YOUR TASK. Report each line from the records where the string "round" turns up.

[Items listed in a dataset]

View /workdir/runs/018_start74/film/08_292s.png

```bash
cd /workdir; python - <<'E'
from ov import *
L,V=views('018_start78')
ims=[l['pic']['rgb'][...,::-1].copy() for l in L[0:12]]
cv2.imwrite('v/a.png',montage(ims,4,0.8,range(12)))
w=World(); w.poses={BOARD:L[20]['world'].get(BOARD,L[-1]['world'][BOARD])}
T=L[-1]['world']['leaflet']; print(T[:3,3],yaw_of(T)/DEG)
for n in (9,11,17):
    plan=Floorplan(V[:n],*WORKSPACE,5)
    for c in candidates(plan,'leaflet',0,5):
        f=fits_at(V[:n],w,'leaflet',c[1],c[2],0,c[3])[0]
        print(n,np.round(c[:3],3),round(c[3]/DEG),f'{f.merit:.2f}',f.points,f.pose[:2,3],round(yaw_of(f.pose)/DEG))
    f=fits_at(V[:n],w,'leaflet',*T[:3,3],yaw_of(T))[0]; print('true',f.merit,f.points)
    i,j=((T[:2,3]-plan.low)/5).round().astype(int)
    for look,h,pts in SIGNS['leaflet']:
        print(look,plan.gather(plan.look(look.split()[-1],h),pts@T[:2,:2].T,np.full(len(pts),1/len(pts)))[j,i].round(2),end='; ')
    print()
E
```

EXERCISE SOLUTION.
        print(n,np.round(c[:3],3),round(c[3]/DEG),f'{f.merit:.2f}',f.points,f.pose[:2,3],round(yaw_of(f.pose)/DEG))
    i,j=((T[:2,3]-plan.low)/5).round().astype(int)
        print(look,plan.gather(plan.look(look.split()[-1],h),pts@T[:2,:2].T,np.full(len(pts),1/len(pts)))[j,i].round(2),end='; ')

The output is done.